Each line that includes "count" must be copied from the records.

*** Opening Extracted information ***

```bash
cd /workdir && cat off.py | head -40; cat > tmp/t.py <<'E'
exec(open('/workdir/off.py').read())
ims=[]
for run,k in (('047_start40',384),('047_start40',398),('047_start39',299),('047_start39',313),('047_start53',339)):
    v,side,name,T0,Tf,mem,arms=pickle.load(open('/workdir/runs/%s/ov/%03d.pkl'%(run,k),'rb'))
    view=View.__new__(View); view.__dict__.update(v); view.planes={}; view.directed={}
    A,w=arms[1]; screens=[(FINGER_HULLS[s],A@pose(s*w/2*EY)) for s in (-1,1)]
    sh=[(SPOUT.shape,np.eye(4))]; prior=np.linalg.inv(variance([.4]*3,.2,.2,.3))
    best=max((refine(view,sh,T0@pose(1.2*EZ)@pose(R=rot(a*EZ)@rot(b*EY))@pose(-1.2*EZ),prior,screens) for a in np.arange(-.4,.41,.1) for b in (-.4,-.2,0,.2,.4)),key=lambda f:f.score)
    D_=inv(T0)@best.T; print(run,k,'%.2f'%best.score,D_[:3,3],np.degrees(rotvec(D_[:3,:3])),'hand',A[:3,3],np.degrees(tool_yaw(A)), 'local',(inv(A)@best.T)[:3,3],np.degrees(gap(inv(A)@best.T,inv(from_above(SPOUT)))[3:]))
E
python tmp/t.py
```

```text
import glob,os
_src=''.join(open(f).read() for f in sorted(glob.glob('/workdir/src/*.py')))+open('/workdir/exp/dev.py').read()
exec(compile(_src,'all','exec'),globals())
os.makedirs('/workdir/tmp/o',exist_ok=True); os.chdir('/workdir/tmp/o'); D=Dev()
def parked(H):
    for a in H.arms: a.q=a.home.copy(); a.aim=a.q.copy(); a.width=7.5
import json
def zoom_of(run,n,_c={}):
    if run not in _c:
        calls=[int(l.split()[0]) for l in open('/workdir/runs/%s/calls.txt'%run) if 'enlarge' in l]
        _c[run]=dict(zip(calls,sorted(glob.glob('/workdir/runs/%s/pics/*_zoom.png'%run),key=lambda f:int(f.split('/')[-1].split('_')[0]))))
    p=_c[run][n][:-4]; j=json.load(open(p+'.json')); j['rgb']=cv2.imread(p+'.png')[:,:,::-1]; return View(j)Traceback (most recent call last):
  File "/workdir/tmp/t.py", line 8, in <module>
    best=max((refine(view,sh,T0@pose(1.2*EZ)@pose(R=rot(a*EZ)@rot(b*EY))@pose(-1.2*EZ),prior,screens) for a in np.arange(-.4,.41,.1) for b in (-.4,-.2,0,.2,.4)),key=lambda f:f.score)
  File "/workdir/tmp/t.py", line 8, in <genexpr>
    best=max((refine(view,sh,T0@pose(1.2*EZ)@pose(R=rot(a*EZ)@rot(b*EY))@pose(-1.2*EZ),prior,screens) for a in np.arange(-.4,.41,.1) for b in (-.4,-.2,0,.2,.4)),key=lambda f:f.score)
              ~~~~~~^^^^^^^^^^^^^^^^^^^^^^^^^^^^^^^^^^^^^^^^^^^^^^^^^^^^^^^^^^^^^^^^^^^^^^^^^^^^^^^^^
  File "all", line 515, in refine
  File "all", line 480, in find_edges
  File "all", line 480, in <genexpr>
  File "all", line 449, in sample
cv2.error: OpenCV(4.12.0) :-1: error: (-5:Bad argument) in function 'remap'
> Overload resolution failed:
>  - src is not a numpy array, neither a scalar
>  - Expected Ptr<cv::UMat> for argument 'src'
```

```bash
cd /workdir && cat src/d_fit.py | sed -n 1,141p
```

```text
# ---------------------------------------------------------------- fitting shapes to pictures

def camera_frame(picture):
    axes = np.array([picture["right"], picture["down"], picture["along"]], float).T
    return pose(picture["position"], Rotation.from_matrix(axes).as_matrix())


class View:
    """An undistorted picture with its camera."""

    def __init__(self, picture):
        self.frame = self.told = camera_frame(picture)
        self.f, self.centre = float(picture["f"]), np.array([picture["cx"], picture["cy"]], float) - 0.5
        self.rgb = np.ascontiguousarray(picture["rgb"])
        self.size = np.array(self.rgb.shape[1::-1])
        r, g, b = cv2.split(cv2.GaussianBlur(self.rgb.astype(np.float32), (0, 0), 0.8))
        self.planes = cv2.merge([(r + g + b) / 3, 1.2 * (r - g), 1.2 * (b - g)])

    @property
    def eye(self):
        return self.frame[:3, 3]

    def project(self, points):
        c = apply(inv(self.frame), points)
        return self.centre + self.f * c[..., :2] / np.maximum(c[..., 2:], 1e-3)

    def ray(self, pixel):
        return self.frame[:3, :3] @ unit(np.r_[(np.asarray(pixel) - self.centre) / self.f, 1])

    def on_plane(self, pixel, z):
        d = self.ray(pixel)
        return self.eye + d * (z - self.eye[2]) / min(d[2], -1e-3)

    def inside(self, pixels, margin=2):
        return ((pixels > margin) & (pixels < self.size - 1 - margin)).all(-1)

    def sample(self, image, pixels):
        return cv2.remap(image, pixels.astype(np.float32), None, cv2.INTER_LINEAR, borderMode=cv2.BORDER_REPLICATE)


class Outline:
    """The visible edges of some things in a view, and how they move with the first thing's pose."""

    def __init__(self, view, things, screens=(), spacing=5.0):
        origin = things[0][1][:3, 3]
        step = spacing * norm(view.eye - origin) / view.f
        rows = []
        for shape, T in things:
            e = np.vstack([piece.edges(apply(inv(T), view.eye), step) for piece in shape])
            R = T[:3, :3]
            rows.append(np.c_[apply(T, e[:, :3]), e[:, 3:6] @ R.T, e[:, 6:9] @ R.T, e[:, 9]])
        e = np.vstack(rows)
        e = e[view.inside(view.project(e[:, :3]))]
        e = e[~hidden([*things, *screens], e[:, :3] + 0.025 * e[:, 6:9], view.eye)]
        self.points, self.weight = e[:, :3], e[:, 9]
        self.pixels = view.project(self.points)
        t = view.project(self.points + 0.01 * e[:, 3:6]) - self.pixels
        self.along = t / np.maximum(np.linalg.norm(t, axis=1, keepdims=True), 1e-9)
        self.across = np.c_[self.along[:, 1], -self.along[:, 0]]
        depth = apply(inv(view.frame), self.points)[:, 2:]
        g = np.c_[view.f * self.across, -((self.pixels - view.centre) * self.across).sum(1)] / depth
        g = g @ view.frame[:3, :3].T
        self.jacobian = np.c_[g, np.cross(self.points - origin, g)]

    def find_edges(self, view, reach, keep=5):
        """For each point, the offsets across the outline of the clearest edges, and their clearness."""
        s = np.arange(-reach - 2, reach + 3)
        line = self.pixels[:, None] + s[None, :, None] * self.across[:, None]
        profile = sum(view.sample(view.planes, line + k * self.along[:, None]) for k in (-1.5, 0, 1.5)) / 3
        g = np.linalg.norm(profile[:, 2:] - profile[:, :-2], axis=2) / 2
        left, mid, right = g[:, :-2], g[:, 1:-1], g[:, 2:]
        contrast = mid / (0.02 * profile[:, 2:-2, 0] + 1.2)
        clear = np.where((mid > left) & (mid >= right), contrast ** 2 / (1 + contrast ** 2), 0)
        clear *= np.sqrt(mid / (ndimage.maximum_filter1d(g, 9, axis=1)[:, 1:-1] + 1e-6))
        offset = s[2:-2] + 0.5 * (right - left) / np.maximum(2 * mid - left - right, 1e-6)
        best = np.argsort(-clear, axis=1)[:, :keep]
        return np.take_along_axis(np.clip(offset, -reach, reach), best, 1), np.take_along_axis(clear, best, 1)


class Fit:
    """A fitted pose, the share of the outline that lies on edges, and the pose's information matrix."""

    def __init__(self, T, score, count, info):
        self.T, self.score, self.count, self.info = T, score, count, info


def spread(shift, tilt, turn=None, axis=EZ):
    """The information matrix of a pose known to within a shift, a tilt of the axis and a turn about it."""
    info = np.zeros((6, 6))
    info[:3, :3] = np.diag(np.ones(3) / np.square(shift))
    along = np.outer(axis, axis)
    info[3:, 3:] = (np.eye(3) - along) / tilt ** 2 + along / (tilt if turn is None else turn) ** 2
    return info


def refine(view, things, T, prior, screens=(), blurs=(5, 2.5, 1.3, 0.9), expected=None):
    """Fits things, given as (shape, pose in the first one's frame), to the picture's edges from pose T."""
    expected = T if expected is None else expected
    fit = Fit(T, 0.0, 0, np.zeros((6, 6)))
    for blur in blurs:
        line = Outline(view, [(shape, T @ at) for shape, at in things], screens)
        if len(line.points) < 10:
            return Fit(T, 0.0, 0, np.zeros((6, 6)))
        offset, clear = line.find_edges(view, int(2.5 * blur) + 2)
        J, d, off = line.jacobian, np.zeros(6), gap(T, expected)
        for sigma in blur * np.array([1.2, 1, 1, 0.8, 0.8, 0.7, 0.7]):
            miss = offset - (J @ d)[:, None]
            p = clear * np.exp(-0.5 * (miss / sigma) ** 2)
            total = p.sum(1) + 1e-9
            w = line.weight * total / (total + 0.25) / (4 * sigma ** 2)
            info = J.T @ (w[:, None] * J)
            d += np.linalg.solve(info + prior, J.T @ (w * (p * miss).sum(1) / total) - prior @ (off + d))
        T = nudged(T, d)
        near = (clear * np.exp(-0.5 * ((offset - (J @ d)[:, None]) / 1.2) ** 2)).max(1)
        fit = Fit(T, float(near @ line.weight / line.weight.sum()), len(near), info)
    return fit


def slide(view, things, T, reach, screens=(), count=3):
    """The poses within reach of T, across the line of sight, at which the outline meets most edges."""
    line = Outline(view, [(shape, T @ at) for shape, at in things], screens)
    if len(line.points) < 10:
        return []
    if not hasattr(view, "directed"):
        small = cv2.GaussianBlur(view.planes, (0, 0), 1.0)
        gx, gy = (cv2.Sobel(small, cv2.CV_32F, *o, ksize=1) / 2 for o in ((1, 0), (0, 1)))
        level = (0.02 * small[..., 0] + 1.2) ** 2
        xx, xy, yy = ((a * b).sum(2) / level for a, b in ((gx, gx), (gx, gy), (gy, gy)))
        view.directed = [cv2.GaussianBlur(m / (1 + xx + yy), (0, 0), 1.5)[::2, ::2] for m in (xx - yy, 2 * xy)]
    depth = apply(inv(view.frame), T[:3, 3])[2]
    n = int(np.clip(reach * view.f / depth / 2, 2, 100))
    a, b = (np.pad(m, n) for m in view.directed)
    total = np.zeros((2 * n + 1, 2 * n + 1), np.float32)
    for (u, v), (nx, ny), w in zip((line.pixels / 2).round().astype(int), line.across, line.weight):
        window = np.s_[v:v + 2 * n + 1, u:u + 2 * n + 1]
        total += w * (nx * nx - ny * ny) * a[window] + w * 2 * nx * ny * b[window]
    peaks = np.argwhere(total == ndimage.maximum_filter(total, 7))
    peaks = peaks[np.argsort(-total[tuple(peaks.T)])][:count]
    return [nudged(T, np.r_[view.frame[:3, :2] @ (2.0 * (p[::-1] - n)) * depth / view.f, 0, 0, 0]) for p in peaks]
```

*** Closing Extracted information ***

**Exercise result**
    def __init__(self, T, score, count, info):
        self.T, self.score, self.count, self.info = T, score, count, info
def slide(view, things, T, reach, screens=(), count=3):
    peaks = peaks[np.argsort(-total[tuple(peaks.T)])][:count]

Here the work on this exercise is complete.